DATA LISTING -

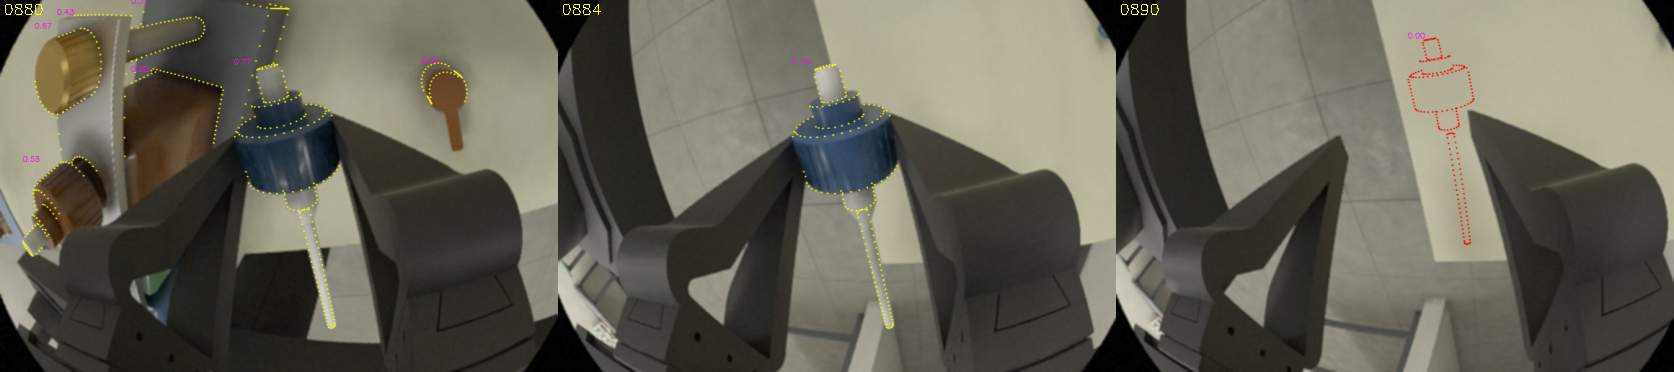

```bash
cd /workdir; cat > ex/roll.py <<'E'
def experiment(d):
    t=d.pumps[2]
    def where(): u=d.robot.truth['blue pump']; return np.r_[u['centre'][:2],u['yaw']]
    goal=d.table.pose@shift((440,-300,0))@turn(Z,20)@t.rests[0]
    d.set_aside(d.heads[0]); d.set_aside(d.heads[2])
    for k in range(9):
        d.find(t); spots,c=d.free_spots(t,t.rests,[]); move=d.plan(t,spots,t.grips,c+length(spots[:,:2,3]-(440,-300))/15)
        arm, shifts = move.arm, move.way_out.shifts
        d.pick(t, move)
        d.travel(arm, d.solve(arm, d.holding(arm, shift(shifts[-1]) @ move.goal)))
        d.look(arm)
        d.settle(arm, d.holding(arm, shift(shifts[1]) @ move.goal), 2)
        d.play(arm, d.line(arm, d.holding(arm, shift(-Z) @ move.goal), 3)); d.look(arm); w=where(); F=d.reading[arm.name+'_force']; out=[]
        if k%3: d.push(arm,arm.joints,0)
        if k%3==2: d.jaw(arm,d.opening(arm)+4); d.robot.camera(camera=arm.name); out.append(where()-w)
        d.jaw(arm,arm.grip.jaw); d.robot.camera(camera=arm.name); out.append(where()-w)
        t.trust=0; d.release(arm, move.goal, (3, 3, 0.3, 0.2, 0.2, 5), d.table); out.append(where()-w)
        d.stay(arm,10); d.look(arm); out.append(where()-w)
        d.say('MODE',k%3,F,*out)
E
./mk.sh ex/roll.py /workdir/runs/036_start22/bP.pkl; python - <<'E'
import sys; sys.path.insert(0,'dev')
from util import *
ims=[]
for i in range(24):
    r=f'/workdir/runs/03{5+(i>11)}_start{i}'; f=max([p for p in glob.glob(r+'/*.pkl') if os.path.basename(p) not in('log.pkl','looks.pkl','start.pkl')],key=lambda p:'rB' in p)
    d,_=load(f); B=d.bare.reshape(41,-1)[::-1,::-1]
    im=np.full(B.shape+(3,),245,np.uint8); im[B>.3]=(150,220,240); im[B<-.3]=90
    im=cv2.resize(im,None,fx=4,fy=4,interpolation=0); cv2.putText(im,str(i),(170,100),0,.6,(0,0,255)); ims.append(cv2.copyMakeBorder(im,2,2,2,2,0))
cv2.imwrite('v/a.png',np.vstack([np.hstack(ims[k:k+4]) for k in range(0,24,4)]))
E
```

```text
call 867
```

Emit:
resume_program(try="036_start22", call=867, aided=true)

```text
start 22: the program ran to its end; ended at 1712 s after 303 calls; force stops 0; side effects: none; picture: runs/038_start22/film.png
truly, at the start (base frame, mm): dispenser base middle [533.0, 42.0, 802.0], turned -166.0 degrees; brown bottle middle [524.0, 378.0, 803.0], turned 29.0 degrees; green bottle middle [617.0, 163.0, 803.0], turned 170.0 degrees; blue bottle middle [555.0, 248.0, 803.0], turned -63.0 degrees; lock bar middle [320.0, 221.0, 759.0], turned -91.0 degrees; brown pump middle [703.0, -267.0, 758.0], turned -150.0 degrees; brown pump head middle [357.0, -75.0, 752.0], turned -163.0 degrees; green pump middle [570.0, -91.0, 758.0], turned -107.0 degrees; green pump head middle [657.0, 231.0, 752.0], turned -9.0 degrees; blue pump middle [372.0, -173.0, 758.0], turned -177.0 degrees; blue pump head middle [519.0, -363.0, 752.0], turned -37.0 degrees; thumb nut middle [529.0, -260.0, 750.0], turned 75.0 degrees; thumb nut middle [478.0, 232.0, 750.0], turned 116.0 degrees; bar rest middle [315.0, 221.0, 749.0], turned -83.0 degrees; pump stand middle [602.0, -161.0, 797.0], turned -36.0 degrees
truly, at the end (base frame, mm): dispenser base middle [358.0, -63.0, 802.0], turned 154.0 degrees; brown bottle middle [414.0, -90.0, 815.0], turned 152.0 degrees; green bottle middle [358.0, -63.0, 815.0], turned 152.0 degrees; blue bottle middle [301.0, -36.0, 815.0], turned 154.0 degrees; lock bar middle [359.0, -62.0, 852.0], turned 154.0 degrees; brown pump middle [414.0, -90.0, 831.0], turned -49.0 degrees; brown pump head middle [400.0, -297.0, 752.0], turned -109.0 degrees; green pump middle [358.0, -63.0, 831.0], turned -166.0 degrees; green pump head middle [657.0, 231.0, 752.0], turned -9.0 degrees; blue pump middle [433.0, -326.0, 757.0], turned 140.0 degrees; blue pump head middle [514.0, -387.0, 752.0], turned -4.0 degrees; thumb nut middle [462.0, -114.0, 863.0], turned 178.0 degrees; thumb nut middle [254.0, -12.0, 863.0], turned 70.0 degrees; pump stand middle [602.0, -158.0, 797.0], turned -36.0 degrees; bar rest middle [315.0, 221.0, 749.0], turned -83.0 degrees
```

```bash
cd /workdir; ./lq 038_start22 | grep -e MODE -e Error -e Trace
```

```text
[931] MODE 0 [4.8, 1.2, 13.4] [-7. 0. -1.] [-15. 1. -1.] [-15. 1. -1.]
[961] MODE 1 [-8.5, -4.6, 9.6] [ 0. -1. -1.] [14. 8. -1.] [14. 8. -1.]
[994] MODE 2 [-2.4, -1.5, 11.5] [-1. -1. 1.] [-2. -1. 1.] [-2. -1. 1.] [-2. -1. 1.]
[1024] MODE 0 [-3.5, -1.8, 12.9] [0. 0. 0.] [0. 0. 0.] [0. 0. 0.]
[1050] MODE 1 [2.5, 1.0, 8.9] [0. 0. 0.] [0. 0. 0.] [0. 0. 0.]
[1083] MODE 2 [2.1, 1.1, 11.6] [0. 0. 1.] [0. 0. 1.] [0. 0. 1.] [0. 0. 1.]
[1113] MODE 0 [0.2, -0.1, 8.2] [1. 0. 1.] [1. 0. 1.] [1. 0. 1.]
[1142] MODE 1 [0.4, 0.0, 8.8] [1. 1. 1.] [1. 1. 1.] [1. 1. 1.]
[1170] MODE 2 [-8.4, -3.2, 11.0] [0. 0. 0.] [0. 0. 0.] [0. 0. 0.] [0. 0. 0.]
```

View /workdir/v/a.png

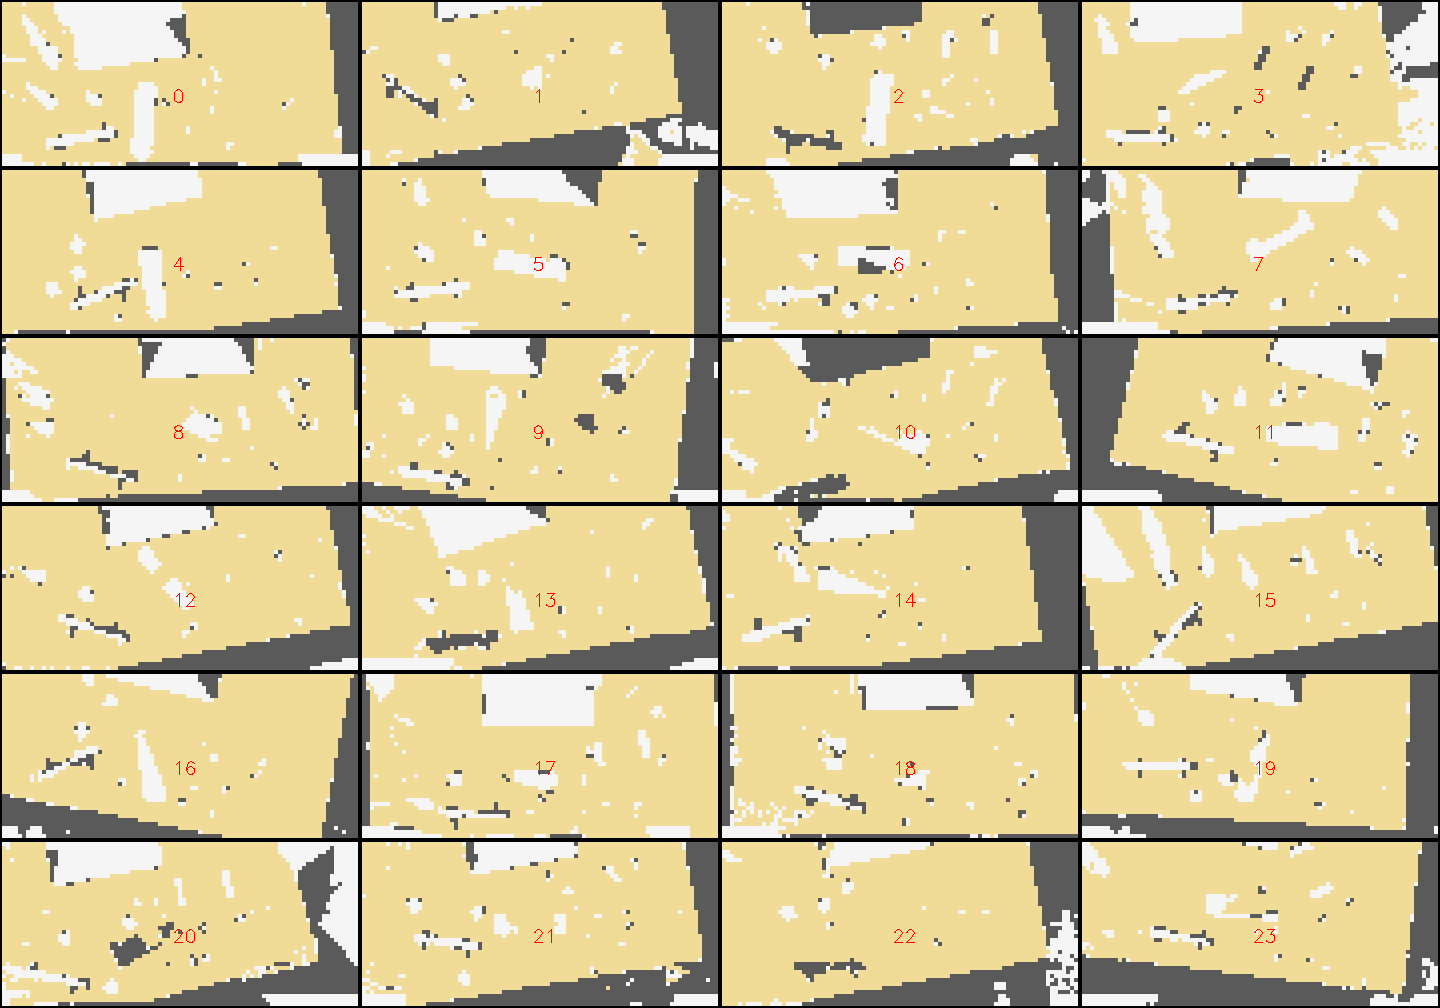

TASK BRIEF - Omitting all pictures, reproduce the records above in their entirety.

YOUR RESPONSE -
```bash
cd /workdir; cat > ex/roll.py <<'E'
def experiment(d):
    t=d.pumps[2]
    def where(): u=d.robot.truth['blue pump']; return np.r_[u['centre'][:2],u['yaw']]
    goal=d.table.pose@shift((440,-300,0))@turn(Z,20)@t.rests[0]
    d.set_aside(d.heads[0]); d.set_aside(d.heads[2])
    for k in range(9):
        d.find(t); spots,c=d.free_spots(t,t.rests,[]); move=d.plan(t,spots,t.grips,c+length(spots[:,:2,3]-(440,-300))/15)
        arm, shifts = move.arm, move.way_out.shifts
        d.pick(t, move)
        d.travel(arm, d.solve(arm, d.holding(arm, shift(shifts[-1]) @ move.goal)))
        d.look(arm)
        d.settle(arm, d.holding(arm, shift(shifts[1]) @ move.goal), 2)
        d.play(arm, d.line(arm, d.holding(arm, shift(-Z) @ move.goal), 3)); d.look(arm); w=where(); F=d.reading[arm.name+'_force']; out=[]
        if k%3: d.push(arm,arm.joints,0)
        if k%3==2: d.jaw(arm,d.opening(arm)+4); d.robot.camera(camera=arm.name); out.append(where()-w)
        d.jaw(arm,arm.grip.jaw); d.robot.camera(camera=arm.name); out.append(where()-w)
        t.trust=0; d.release(arm, move.goal, (3, 3, 0.3, 0.2, 0.2, 5), d.table); out.append(where()-w)
        d.stay(arm,10); d.look(arm); out.append(where()-w)
        d.say('MODE',k%3,F,*out)
E
./mk.sh ex/roll.py /workdir/runs/036_start22/bP.pkl; python - <<'E'
import sys; sys.path.insert(0,'dev')
from util import *
ims=[]
for i in range(24):
    r=f'/workdir/runs/03{5+(i>11)}_start{i}'; f=max([p for p in glob.glob(r+'/*.pkl') if os.path.basename(p) not in('log.pkl','looks.pkl','start.pkl')],key=lambda p:'rB' in p)
    d,_=load(f); B=d.bare.reshape(41,-1)[::-1,::-1]
    im=np.full(B.shape+(3,),245,np.uint8); im[B>.3]=(150,220,240); im[B<-.3]=90
    im=cv2.resize(im,None,fx=4,fy=4,interpolation=0); cv2.putText(im,str(i),(170,100),0,.6,(0,0,255)); ims.append(cv2.copyMakeBorder(im,2,2,2,2,0))
cv2.imwrite('v/a.png',np.vstack([np.hstack(ims[k:k+4]) for k in range(0,24,4)]))
E
```

```text
call 867
```

Emit:
resume_program(try="036_start22", call=867, aided=true)

```text
start 22: the program ran to its end; ended at 1712 s after 303 calls; force stops 0; side effects: none; picture: runs/038_start22/film.png
truly, at the start (base frame, mm): dispenser base middle [533.0, 42.0, 802.0], turned -166.0 degrees; brown bottle middle [524.0, 378.0, 803.0], turned 29.0 degrees; green bottle middle [617.0, 163.0, 803.0], turned 170.0 degrees; blue bottle middle [555.0, 248.0, 803.0], turned -63.0 degrees; lock bar middle [320.0, 221.0, 759.0], turned -91.0 degrees; brown pump middle [703.0, -267.0, 758.0], turned -150.0 degrees; brown pump head middle [357.0, -75.0, 752.0], turned -163.0 degrees; green pump middle [570.0, -91.0, 758.0], turned -107.0 degrees; green pump head middle [657.0, 231.0, 752.0], turned -9.0 degrees; blue pump middle [372.0, -173.0, 758.0], turned -177.0 degrees; blue pump head middle [519.0, -363.0, 752.0], turned -37.0 degrees; thumb nut middle [529.0, -260.0, 750.0], turned 75.0 degrees; thumb nut middle [478.0, 232.0, 750.0], turned 116.0 degrees; bar rest middle [315.0, 221.0, 749.0], turned -83.0 degrees; pump stand middle [602.0, -161.0, 797.0], turned -36.0 degrees
truly, at the end (base frame, mm): dispenser base middle [358.0, -63.0, 802.0], turned 154.0 degrees; brown bottle middle [414.0, -90.0, 815.0], turned 152.0 degrees; green bottle middle [358.0, -63.0, 815.0], turned 152.0 degrees; blue bottle middle [301.0, -36.0, 815.0], turned 154.0 degrees; lock bar middle [359.0, -62.0, 852.0], turned 154.0 degrees; brown pump middle [414.0, -90.0, 831.0], turned -49.0 degrees; brown pump head middle [400.0, -297.0, 752.0], turned -109.0 degrees; green pump middle [358.0, -63.0, 831.0], turned -166.0 degrees; green pump head middle [657.0, 231.0, 752.0], turned -9.0 degrees; blue pump middle [433.0, -326.0, 757.0], turned 140.0 degrees; blue pump head middle [514.0, -387.0, 752.0], turned -4.0 degrees; thumb nut middle [462.0, -114.0, 863.0], turned 178.0 degrees; thumb nut middle [254.0, -12.0, 863.0], turned 70.0 degrees; pump stand middle [602.0, -158.0, 797.0], turned -36.0 degrees; bar rest middle [315.0, 221.0, 749.0], turned -83.0 degrees
```

```bash
cd /workdir; ./lq 038_start22 | grep -e MODE -e Error -e Trace
```

```text
[931] MODE 0 [4.8, 1.2, 13.4] [-7. 0. -1.] [-15. 1. -1.] [-15. 1. -1.]
[961] MODE 1 [-8.5, -4.6, 9.6] [ 0. -1. -1.] [14. 8. -1.] [14. 8. -1.]
[994] MODE 2 [-2.4, -1.5, 11.5] [-1. -1. 1.] [-2. -1. 1.] [-2. -1. 1.] [-2. -1. 1.]
[1024] MODE 0 [-3.5, -1.8, 12.9] [0. 0. 0.] [0. 0. 0.] [0. 0. 0.]
[1050] MODE 1 [2.5, 1.0, 8.9] [0. 0. 0.] [0. 0. 0.] [0. 0. 0.]
[1083] MODE 2 [2.1, 1.1, 11.6] [0. 0. 1.] [0. 0. 1.] [0. 0. 1.] [0. 0. 1.]
[1113] MODE 0 [0.2, -0.1, 8.2] [1. 0. 1.] [1. 0. 1.] [1. 0. 1.]
[1142] MODE 1 [0.4, 0.0, 8.8] [1. 1. 1.] [1. 1. 1.] [1. 1. 1.]
[1170] MODE 2 [-8.4, -3.2, 11.0] [0. 0. 0.] [0. 0. 0.] [0. 0. 0.] [0. 0. 0.]
```

View /workdir/v/a.png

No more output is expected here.